To the Editor of Lake County News Dispatch:

RE: “Waukegan Mayor Ann Taylor Faces Criticism Over Lack of School Resource Officers in Waukegan High Schools” from September 8, 2024.
https://www.lakecountynewsdispatch.com/2024/09/08/mayor-ann-taylor-faces-criticism-over-lack-of-school-resource-officers-in-waukegan-high-schools/

I found your reporting on the lack of School Resource Officers (SROs) in Waukegan Public Schools to be focused on the wrong issue. It should be questioning whether keeping SROs in schools is the right choice as there is a national movement to limit or eliminate their presence in public schools. We must look no further than the Chicago Public Schools to see the effect of eliminating SROs. The University of Chicago Consortium on School Research has published a report on the effect of removing SROs starting in the 2020-2021
academic years. The schools that kept SROs had an increase in high-level discipline infractions while those who did not have SROs showed no change from previous years. Additionally, student and teacher surveys did not show any change in perception of safety (UConsortium on School Research, 2024). More concerningly, the schools that kept officers are more likely to be predominately black, eligible for free or reduced-price lunches or in special education programs (UConsortium on School Research, 2024). The ACLU
finds that students of color are disciplined at a rate 5 times that of their white peers and they are more likely to be criminalized for minor, nonviolent infractions (ACLU Hawai’i, 2015).

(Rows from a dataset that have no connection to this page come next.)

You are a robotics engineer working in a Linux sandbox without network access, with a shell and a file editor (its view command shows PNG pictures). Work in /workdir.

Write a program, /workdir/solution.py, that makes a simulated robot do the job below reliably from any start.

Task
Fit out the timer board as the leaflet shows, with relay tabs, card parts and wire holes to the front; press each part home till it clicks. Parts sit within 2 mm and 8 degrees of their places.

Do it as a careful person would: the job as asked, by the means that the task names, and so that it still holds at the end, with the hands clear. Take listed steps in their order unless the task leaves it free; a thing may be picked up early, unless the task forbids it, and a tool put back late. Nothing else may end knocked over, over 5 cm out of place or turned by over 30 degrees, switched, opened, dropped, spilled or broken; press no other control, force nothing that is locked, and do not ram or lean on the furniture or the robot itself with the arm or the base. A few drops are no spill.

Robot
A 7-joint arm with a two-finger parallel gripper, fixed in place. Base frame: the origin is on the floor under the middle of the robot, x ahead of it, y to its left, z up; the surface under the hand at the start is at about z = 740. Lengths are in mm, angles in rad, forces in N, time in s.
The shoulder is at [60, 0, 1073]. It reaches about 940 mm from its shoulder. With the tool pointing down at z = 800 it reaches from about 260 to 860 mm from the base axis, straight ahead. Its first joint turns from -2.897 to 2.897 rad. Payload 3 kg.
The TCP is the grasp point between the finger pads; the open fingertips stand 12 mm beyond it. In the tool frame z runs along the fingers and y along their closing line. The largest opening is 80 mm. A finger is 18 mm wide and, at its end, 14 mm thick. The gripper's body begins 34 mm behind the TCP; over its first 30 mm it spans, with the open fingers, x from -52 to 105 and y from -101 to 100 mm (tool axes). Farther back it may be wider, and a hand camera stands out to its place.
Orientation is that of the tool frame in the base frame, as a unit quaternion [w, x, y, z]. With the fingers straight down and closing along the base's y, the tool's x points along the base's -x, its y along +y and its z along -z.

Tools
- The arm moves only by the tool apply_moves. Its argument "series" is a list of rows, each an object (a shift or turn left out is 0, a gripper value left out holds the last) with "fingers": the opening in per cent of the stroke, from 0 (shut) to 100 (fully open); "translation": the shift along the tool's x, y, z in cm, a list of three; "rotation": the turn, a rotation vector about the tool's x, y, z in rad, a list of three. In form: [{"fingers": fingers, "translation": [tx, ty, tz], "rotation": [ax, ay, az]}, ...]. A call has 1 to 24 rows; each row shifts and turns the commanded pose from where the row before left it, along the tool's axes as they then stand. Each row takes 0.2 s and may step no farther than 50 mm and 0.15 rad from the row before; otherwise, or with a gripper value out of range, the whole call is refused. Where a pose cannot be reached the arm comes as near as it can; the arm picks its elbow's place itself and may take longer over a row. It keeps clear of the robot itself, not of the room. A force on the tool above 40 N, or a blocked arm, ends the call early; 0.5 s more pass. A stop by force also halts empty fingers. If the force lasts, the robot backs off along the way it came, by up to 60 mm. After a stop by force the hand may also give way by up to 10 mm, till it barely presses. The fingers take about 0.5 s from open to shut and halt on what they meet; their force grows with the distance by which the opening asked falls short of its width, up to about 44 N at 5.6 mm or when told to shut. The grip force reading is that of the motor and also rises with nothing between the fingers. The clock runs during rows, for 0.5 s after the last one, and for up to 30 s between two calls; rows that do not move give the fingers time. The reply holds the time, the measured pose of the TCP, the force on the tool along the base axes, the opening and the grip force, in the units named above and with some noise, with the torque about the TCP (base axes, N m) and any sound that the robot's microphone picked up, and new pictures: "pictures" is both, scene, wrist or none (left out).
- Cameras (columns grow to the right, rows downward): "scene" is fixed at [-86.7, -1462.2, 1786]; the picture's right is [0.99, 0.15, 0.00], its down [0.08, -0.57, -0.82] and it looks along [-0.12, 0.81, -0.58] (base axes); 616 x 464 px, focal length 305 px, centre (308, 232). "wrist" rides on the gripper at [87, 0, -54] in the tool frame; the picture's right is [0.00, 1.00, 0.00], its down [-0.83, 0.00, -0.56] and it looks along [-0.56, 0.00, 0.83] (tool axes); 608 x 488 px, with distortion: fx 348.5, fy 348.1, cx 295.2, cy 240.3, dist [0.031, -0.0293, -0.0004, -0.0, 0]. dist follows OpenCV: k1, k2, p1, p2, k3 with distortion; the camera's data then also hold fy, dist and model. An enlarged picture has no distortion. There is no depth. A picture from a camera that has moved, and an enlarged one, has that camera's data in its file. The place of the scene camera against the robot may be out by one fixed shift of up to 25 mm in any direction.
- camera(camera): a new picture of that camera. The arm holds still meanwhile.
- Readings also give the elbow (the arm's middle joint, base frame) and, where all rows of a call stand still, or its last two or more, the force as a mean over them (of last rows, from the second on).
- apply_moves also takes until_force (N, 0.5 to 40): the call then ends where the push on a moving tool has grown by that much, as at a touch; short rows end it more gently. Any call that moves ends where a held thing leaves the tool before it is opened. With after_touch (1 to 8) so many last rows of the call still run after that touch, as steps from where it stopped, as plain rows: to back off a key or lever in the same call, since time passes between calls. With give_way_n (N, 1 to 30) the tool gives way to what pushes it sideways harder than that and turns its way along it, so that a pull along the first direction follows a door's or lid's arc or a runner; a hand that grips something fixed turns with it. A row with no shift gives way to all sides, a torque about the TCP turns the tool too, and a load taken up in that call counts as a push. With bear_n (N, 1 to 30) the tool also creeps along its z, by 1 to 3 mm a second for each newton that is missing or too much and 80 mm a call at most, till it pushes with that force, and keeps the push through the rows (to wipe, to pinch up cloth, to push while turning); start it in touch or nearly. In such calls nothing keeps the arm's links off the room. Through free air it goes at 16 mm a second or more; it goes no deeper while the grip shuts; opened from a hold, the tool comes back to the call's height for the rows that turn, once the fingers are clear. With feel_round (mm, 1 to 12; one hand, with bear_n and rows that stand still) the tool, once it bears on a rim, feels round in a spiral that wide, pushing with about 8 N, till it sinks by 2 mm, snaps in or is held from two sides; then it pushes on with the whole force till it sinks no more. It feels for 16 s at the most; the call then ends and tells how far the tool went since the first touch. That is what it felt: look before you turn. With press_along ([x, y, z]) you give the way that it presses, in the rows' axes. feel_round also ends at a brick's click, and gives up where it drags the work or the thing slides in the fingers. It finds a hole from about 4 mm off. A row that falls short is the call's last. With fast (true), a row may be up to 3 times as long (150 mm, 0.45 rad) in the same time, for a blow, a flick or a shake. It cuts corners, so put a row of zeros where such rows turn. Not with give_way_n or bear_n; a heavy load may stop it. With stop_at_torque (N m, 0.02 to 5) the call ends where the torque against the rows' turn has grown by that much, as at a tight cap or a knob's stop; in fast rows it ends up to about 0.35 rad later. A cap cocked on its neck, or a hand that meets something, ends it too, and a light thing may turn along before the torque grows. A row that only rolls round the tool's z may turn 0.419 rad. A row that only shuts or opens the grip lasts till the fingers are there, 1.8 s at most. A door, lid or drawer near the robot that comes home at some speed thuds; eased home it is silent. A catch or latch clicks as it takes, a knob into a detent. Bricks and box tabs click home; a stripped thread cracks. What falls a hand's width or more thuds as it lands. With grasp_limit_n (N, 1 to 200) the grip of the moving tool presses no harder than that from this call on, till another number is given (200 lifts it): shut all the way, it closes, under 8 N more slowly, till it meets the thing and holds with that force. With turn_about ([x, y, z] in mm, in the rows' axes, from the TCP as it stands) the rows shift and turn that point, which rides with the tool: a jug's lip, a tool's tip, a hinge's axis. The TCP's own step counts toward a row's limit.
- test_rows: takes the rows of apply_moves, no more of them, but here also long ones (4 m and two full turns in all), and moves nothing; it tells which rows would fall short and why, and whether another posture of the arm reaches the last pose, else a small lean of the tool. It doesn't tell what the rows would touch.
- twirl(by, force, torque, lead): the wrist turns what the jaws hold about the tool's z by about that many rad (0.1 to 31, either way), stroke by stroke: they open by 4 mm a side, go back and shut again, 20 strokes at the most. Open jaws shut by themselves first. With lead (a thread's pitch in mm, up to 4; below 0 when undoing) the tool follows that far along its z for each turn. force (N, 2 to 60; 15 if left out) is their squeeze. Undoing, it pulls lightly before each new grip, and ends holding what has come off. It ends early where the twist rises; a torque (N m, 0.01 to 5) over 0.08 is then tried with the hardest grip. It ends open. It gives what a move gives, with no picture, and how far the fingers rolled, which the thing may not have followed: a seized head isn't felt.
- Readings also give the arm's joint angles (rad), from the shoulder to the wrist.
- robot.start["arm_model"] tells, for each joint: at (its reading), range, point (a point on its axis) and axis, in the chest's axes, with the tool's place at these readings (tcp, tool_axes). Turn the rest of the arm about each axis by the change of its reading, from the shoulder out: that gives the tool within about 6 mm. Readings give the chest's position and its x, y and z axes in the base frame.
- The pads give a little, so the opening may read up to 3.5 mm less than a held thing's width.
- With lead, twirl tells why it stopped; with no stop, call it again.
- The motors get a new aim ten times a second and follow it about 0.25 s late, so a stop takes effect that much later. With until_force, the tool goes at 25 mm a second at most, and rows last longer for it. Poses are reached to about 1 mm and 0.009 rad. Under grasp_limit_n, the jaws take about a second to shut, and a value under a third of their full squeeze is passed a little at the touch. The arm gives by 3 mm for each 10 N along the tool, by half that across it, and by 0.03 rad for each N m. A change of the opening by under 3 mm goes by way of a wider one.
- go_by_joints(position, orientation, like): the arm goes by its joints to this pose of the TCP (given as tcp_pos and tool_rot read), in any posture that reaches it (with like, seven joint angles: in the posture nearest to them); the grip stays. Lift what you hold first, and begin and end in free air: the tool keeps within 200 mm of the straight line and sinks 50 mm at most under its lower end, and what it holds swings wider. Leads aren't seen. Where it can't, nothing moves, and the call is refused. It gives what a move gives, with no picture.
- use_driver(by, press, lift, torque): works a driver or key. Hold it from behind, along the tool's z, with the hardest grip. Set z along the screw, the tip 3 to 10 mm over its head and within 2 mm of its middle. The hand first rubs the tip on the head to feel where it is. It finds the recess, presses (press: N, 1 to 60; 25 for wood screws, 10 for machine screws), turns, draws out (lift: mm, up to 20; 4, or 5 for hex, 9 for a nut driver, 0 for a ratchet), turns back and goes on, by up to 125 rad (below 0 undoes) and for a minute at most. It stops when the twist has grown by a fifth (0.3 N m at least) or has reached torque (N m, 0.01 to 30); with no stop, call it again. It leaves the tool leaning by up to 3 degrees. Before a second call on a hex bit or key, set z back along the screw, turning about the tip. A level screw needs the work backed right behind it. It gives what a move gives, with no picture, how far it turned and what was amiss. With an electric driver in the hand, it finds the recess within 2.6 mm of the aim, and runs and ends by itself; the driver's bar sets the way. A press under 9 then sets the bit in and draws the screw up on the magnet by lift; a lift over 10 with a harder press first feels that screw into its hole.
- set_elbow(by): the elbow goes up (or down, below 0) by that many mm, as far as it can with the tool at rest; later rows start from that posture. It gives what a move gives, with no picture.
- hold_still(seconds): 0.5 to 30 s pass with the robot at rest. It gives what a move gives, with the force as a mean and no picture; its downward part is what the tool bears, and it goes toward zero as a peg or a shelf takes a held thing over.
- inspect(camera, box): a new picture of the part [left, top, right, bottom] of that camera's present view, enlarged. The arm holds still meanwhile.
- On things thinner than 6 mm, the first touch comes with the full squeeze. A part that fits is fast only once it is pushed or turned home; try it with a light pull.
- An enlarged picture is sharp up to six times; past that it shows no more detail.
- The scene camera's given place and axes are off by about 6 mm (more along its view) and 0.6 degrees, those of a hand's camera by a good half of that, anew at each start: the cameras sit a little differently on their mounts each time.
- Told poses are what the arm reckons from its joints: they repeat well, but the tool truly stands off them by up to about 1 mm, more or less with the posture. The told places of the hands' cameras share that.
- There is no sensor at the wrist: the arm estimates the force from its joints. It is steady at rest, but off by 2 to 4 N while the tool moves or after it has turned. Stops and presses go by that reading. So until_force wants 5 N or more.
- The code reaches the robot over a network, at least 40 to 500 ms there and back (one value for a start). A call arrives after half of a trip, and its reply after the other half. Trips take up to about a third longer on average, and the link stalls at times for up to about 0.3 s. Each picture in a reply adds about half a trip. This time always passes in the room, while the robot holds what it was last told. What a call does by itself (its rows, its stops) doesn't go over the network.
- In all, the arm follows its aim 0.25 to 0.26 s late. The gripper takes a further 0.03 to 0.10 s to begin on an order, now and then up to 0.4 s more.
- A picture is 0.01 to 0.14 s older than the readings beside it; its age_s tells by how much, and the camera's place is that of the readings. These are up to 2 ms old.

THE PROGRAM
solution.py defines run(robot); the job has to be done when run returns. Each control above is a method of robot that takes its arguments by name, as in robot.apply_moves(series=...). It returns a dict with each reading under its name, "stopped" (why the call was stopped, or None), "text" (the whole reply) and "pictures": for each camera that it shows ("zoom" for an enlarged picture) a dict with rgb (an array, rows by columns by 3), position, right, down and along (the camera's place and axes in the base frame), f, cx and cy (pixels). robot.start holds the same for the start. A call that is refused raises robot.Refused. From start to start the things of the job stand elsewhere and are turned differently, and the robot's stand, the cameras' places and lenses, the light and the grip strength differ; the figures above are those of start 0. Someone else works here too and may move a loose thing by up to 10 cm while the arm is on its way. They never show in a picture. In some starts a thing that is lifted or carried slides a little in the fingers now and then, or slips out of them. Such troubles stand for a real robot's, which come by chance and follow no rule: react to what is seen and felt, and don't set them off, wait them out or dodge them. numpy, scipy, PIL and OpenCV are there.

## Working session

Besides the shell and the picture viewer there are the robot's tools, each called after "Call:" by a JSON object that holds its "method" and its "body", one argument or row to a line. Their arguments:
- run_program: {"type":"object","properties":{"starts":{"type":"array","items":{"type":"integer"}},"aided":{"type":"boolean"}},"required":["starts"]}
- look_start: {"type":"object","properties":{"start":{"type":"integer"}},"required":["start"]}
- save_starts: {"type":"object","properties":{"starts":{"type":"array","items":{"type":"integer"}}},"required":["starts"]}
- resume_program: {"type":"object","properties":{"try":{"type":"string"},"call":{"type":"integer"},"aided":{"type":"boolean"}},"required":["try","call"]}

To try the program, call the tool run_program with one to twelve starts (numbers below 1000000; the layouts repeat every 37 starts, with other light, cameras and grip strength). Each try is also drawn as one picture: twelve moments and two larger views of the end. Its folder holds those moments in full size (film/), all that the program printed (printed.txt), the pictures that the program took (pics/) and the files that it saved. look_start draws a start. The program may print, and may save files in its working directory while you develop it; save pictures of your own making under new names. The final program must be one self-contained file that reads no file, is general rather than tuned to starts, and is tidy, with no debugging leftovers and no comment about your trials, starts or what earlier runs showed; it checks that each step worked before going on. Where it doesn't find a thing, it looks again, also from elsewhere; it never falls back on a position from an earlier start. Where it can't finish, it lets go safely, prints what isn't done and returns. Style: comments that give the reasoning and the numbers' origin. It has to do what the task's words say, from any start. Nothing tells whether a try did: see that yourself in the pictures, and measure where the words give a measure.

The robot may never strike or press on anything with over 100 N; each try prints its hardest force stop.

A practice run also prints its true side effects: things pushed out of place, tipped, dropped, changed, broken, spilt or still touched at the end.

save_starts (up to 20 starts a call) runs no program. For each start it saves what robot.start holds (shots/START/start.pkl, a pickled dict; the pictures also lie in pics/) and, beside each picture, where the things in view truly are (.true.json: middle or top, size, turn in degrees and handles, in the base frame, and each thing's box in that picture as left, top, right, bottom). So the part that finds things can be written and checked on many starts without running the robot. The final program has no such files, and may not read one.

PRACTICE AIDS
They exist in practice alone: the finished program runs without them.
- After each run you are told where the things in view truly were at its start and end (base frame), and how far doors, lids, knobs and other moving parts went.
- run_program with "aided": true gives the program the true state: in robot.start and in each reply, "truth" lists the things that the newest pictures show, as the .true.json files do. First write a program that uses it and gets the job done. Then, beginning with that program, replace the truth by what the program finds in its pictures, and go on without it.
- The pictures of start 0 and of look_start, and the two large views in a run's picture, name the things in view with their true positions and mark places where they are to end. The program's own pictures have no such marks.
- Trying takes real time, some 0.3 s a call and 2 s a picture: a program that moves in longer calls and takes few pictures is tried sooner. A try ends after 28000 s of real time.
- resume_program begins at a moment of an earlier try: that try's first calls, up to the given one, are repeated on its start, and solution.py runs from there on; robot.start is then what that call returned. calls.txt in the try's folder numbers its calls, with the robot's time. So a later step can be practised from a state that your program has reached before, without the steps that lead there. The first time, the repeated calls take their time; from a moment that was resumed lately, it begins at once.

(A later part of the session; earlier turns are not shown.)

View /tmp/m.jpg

I understand the concern for safety of students, but what or who are the officers keeping safe in this scenario? It’s certainly not the most vulnerable students.

Waukegan should take after cities like Madison, Wisconsin who replaced their SROs with restorative justice coordinators or Oakland California who disbanded it’s school police force in June 2021. Edmonds, Washington has eliminated SROs and gone back to an arrangement where a school liaison officer is assigned to each school as a part of their patrol and is responsible for responding to 911 calls. The budget resources for those officers can go back to social workers or other mental health staff to address student’s needs (Schwartz et al, 2021). I think we need to rethink the need for these officers and the budget we are dedicating to them. Are we investing in safety or simply feeding these kids into the criminal justice system?